Film Reviews (2007)  
  The Lives of Others  
The Lives of Others

Florian Henckel von Donnersmarck’s “The Lives of Others” is most captivating when the administrative sterility of the communist state cracks to reveal a sliver of human empathy. Like an epistolary novel, the screenplay feels as if it has been reconstructed from documents. The film suggests that even in the circles of bureaucratic hell there lurks, in the hearts of a few strays, a capacity for empathy.

Ulrich Mühe is Wiesler (evoking “weasel”), a brilliant spy and interrogator for the Stasi. His face, blank with starvation for human contact, recalls Robert Duvall in “THX-1138” as he observes the intellectual and moral quandaries facing a certain Dreyman, a dissident writer in the GDR. Key to the film is Dreyman’s belief that no one who has heard Beethoven—truly heard him—can be a bad person. The longer Wiesler spies on Dreyman, listening in, the more he longs for a personal bond the state forbids.

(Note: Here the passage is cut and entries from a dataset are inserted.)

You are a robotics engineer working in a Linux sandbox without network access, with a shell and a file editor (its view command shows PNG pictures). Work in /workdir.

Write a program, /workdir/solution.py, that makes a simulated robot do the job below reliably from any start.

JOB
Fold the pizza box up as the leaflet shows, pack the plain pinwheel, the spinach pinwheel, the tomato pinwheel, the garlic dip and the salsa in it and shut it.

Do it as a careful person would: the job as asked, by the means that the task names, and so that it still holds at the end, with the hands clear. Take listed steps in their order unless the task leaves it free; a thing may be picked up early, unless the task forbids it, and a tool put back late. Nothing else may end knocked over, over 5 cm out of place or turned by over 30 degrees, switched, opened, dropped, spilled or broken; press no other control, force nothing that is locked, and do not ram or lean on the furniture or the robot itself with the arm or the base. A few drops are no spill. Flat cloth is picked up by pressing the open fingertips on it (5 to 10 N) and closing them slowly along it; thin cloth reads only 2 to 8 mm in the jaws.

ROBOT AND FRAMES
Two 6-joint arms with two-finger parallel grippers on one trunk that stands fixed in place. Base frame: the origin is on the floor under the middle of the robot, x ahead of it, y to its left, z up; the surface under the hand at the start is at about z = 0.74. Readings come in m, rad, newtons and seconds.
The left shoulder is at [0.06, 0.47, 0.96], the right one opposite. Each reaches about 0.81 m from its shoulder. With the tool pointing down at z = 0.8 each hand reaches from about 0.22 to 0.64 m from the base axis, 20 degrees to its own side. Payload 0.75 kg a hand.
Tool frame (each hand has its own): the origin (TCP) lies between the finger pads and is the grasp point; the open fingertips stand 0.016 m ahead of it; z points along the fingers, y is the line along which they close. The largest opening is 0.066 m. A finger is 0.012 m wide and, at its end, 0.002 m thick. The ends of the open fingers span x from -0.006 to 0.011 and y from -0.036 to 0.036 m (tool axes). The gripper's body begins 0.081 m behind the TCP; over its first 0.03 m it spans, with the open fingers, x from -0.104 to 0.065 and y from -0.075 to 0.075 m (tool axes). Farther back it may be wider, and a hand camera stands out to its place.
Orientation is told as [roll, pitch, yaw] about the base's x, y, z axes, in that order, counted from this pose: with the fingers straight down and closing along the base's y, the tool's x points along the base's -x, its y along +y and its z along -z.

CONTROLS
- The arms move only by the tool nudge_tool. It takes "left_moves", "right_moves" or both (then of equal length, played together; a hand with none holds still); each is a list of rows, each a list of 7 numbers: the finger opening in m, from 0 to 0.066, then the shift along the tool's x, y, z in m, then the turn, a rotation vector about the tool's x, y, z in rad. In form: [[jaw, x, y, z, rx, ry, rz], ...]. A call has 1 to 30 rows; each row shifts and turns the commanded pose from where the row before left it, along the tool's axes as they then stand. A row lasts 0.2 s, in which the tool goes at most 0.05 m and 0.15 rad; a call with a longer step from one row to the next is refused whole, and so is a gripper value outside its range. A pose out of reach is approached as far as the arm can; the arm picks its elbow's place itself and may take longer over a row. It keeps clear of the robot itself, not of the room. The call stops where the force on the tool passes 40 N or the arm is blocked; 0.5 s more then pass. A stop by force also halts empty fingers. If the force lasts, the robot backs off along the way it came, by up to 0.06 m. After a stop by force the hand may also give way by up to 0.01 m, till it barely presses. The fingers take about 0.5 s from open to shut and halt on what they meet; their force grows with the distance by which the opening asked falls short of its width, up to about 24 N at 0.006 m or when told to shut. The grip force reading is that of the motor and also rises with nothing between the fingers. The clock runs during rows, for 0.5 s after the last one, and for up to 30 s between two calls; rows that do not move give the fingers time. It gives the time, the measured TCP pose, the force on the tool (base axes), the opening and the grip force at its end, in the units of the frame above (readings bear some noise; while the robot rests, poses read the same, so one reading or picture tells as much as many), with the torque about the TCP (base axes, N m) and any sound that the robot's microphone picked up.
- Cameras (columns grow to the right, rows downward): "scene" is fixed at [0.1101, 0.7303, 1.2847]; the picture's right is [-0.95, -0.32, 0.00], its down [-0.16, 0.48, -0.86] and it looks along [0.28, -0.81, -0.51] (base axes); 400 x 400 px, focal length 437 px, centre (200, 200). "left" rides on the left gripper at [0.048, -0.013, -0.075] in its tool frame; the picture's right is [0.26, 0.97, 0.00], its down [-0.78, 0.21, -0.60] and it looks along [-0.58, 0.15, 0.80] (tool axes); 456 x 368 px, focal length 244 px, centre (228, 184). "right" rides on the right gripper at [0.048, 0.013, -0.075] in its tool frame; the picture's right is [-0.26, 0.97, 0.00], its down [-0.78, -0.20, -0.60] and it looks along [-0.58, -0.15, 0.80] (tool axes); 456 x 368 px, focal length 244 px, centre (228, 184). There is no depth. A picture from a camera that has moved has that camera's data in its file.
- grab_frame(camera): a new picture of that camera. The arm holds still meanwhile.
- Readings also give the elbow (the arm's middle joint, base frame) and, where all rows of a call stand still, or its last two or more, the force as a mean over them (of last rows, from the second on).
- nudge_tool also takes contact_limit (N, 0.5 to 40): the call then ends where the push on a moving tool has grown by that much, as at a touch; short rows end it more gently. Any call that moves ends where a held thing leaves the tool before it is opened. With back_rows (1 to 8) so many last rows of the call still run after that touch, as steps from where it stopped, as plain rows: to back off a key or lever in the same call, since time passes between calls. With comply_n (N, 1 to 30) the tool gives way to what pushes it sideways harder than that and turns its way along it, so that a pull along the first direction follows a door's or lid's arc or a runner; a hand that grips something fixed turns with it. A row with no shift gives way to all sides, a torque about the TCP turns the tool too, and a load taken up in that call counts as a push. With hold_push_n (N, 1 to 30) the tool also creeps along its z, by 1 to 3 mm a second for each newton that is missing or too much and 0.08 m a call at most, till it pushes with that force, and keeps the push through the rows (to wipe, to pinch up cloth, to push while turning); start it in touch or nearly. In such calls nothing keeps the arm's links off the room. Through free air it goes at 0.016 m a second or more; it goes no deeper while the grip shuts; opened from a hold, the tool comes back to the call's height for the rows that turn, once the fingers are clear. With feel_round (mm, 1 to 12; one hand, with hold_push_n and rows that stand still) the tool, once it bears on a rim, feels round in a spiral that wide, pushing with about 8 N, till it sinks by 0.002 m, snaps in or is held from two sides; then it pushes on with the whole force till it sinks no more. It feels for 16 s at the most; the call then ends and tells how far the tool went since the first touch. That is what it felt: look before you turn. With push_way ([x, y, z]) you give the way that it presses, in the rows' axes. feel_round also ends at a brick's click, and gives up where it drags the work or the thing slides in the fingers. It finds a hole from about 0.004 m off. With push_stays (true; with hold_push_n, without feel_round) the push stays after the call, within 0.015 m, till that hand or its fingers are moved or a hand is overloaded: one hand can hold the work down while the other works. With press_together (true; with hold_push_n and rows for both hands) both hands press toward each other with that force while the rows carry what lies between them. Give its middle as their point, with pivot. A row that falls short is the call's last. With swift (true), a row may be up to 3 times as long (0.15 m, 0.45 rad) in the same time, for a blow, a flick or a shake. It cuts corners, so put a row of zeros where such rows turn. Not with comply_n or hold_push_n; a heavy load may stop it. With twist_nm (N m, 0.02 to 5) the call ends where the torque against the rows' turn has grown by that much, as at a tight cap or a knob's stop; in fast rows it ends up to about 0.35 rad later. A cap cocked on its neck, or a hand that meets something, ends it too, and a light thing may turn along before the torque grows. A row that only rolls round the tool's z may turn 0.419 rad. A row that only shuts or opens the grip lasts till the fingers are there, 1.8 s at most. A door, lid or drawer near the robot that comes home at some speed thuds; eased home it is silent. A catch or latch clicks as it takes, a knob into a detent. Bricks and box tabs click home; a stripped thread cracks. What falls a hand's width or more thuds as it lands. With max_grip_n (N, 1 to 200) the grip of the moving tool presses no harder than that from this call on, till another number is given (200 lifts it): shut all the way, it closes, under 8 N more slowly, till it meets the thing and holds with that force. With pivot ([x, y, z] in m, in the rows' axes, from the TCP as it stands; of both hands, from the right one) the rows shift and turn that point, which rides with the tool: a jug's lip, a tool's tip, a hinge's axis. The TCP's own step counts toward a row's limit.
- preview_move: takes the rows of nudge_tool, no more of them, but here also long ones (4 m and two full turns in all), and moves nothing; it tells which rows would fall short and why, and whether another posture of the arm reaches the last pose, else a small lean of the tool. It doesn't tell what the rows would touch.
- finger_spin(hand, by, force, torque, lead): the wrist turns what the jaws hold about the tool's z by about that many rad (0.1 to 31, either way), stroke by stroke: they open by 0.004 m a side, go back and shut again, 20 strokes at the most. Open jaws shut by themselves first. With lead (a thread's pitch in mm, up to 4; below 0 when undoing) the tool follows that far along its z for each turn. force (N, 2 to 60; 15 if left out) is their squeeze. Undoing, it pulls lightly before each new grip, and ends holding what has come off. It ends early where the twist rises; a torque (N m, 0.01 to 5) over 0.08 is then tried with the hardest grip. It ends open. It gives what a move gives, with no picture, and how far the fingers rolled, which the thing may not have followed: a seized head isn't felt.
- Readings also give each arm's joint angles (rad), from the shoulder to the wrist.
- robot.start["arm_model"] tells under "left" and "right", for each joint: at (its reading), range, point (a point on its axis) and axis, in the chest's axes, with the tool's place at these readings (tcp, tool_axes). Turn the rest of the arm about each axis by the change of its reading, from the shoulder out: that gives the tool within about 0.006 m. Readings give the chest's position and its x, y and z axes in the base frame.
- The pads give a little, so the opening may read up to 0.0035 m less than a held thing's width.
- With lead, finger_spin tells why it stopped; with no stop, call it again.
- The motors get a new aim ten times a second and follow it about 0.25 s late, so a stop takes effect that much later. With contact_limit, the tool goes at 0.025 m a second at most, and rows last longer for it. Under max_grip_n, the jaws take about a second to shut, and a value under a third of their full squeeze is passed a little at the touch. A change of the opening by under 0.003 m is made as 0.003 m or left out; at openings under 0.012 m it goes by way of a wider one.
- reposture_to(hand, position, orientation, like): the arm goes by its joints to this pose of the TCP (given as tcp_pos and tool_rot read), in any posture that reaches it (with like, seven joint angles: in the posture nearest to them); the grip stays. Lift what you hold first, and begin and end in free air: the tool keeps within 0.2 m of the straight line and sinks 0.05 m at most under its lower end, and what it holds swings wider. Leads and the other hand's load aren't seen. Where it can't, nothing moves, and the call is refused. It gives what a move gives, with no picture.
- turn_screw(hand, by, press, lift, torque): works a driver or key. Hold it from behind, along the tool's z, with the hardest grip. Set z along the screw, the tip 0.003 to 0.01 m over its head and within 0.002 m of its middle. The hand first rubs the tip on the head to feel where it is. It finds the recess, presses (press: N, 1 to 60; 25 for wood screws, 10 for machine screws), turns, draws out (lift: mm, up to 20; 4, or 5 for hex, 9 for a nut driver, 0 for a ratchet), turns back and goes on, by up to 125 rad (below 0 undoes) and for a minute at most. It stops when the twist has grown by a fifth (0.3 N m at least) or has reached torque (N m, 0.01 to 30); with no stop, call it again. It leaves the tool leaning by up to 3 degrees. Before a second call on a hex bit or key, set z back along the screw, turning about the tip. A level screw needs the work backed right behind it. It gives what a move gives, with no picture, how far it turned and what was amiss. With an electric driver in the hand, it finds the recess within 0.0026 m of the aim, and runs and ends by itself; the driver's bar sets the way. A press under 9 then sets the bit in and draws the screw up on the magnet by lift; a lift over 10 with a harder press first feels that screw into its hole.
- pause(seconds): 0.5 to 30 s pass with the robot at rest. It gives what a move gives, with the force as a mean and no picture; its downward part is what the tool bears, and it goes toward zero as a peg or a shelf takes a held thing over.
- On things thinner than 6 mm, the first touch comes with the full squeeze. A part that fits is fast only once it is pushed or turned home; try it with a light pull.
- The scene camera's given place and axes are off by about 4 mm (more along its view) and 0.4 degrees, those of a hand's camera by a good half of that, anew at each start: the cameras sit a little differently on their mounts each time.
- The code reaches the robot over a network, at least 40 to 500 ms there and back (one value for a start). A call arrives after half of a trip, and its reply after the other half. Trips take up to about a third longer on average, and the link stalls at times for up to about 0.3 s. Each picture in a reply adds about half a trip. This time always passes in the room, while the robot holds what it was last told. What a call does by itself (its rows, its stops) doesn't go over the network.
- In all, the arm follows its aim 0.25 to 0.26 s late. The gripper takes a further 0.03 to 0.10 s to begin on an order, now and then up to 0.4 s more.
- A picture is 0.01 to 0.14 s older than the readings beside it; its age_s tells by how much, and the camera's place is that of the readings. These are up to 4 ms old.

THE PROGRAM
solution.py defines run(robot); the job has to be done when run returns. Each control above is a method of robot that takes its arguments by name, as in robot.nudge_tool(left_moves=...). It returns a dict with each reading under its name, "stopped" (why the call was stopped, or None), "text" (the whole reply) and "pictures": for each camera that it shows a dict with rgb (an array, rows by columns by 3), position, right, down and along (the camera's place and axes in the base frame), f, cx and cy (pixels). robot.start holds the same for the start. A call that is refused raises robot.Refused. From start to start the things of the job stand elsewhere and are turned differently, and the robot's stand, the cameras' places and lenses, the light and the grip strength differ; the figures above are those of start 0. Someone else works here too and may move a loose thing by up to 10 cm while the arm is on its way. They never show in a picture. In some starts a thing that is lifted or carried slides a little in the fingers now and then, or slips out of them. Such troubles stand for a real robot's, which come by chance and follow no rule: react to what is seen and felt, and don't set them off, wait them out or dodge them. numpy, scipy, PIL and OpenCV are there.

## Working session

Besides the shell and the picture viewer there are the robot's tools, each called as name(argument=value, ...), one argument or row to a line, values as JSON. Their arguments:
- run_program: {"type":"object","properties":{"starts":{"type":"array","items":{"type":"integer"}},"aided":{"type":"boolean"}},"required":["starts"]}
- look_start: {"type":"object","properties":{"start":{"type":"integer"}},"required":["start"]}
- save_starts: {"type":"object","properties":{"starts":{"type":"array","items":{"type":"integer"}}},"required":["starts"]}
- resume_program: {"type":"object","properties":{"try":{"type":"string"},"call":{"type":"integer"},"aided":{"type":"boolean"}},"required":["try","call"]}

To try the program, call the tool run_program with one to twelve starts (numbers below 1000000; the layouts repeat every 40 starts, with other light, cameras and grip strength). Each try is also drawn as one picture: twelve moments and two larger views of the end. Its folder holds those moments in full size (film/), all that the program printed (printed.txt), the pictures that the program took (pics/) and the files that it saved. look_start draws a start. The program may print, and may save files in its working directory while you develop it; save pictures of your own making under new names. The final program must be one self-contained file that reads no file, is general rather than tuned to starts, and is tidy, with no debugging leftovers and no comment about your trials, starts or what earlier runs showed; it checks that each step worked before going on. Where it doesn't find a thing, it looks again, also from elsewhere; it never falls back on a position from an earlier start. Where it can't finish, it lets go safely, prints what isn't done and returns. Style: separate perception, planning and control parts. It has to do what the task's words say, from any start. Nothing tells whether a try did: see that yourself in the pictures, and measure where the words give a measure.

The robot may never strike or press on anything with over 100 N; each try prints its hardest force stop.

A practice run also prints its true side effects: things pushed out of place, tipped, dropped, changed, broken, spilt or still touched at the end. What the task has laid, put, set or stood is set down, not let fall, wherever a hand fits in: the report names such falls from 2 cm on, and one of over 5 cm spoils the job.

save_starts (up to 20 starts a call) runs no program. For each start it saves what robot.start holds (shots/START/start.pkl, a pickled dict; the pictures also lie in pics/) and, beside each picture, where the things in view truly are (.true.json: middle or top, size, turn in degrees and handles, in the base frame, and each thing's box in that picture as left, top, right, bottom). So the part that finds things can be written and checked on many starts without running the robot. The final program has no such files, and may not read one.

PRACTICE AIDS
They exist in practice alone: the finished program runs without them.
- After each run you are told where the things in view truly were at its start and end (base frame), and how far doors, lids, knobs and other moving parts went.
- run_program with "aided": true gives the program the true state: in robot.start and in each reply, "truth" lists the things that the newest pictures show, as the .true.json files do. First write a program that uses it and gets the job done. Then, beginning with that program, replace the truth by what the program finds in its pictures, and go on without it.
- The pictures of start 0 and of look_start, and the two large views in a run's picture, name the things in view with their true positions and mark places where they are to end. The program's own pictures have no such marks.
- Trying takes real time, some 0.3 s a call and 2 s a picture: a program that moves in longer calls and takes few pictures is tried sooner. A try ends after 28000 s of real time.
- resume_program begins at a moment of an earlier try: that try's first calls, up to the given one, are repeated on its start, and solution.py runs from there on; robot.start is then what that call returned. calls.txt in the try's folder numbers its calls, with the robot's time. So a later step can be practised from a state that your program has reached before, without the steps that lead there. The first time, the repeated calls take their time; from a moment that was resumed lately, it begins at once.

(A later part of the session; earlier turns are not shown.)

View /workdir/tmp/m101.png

Precisely this emphasis on listening and empathy makes “The Lives of Others” profoundly moving as a document of communism’s last years. We are reminded that human beings inhabited these broken states. Fine performances and taut direction combine to depict surprising ways in which real lives intersect on the pages of state directives and the fates of actual people are rapped out on party typewriters.

Yet its more general themes fit too neatly into formulaic humanism. “The Lives of Others” softly asserts gentleness, sensitivity, and artistic freedom as its ideals. The filmmakers nourish all the usual cultish ideas about the sanctity of artists and the indomitability of the human spirit. The idealism feels misplaced in an otherwise tough-minded movie which opens with a torture interrogation coolly described in a university lecture.

Happily, von Donnersmarck eschewed a violent or sensationalistic ending. The climactic recognition between the two men is handled beautifully. Neither man actually makes eye contact with the other and years pass before the secret is known to them both. It is a fascinating character study and a paean to the kindness of strangers, demonstrating how slipstreams of grace can survive even in the most machinelike institutions. These are timely themes for our present, when our own life-and-death struggles are slowly dissolving into bureaucratic abstractions.